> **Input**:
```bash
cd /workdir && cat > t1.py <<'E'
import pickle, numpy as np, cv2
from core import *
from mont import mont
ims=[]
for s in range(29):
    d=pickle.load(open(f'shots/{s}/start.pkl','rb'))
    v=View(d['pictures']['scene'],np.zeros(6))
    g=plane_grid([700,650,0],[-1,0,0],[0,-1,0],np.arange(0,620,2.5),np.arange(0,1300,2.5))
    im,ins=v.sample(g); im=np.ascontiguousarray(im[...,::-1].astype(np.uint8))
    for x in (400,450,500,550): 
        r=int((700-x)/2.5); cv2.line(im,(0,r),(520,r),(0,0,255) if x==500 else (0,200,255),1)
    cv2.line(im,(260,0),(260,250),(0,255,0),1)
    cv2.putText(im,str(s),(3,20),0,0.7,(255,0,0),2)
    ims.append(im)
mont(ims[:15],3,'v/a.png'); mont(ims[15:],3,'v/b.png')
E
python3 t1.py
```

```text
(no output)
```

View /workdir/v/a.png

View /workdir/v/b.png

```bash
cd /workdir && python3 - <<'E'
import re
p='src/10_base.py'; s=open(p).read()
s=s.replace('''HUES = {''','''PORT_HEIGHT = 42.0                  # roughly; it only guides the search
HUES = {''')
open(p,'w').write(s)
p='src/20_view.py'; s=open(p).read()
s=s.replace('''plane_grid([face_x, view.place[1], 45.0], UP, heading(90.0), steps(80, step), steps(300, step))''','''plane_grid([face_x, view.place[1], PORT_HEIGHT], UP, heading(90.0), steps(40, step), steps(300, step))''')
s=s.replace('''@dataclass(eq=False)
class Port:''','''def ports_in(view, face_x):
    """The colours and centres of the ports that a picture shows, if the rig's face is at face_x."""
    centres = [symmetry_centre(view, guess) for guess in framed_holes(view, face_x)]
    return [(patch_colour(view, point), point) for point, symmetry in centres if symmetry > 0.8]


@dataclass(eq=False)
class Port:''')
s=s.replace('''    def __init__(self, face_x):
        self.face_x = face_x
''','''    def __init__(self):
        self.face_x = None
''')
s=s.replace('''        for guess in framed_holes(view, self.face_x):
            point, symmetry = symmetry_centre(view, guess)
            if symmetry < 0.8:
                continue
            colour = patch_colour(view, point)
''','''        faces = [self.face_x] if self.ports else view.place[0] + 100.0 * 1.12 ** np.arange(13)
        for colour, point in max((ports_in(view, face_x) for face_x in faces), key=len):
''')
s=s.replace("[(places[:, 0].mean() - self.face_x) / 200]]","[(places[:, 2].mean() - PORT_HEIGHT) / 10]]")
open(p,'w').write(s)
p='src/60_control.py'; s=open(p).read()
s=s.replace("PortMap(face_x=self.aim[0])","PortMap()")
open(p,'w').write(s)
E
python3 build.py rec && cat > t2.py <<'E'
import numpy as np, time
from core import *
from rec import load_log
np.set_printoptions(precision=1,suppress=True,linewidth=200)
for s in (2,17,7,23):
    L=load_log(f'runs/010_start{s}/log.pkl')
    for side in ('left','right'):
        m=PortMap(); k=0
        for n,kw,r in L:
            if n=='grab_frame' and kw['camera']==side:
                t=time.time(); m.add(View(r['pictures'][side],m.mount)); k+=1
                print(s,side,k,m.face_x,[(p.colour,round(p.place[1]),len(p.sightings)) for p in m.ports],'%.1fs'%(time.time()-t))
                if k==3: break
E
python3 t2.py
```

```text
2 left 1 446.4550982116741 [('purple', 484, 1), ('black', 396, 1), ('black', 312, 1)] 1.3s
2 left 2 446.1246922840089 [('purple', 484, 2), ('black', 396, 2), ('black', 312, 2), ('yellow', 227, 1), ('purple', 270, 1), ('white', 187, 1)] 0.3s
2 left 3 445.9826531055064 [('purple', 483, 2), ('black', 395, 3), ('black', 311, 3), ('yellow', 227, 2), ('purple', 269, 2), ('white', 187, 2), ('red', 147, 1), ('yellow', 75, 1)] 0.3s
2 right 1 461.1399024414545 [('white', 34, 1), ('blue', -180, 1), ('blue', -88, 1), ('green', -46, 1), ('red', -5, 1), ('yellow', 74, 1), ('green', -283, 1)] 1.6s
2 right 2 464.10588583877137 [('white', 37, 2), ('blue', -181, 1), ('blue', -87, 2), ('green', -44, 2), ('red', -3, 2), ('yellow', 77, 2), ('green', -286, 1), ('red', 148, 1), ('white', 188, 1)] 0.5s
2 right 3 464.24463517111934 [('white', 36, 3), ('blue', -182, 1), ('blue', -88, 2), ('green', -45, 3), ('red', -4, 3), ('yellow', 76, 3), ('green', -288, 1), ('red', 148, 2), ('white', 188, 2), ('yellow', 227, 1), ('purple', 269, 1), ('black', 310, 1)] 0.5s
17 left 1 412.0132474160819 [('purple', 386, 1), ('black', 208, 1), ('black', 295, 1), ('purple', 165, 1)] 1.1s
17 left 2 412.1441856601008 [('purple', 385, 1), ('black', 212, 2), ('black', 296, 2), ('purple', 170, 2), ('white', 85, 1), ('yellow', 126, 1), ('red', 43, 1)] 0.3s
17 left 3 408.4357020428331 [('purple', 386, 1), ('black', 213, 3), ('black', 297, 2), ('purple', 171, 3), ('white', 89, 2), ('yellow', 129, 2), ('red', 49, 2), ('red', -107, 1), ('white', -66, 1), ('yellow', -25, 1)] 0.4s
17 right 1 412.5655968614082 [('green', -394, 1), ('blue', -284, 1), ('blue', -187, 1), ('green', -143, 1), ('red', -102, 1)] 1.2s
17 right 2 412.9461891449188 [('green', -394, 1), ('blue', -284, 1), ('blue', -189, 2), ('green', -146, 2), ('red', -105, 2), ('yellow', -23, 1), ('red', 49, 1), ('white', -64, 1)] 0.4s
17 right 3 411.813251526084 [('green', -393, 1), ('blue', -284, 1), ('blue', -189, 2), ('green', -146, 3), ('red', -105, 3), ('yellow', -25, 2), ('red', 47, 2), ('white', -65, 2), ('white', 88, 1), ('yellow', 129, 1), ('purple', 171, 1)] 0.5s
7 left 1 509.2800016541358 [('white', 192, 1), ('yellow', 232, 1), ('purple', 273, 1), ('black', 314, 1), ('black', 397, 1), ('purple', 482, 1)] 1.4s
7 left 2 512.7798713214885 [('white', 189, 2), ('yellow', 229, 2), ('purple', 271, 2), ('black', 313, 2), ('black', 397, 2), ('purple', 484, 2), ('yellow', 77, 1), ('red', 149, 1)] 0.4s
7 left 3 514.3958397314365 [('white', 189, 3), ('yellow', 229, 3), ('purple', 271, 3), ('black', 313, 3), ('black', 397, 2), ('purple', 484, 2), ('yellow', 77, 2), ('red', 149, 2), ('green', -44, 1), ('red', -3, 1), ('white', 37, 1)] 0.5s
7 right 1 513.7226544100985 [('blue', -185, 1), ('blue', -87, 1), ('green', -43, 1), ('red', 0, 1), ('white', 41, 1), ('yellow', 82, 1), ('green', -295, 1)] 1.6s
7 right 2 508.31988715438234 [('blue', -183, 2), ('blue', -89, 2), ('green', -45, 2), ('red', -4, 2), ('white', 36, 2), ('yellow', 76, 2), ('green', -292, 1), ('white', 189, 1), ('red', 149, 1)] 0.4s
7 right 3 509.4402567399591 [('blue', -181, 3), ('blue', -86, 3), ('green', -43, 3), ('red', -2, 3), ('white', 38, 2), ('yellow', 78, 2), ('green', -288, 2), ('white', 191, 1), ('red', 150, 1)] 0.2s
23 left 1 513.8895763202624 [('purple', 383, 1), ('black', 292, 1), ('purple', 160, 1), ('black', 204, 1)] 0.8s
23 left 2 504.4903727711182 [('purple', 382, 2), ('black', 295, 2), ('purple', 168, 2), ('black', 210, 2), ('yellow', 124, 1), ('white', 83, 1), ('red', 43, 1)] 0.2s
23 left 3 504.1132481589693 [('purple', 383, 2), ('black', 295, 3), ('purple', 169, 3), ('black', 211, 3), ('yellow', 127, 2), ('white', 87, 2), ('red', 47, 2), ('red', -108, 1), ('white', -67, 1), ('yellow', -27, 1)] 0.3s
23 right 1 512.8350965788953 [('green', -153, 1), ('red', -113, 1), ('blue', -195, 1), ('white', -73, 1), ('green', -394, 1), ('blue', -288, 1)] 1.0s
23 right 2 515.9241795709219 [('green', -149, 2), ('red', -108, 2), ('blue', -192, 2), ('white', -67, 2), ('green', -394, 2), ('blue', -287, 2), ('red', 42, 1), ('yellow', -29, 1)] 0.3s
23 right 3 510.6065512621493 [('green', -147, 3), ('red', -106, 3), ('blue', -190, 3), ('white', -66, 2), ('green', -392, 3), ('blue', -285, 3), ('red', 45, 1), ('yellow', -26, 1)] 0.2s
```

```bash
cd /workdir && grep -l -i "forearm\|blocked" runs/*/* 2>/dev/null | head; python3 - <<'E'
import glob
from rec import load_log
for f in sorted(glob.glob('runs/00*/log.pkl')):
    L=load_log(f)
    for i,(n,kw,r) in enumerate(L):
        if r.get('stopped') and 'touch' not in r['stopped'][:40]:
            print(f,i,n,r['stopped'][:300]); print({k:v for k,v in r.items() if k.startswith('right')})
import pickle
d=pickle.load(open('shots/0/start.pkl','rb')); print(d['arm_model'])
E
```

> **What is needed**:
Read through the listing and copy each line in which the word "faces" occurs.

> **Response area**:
''','''        faces = [self.face_x] if self.ports else view.place[0] + 100.0 * 1.12 ** np.arange(13)
        for colour, point in max((ports_in(view, face_x) for face_x in faces), key=len):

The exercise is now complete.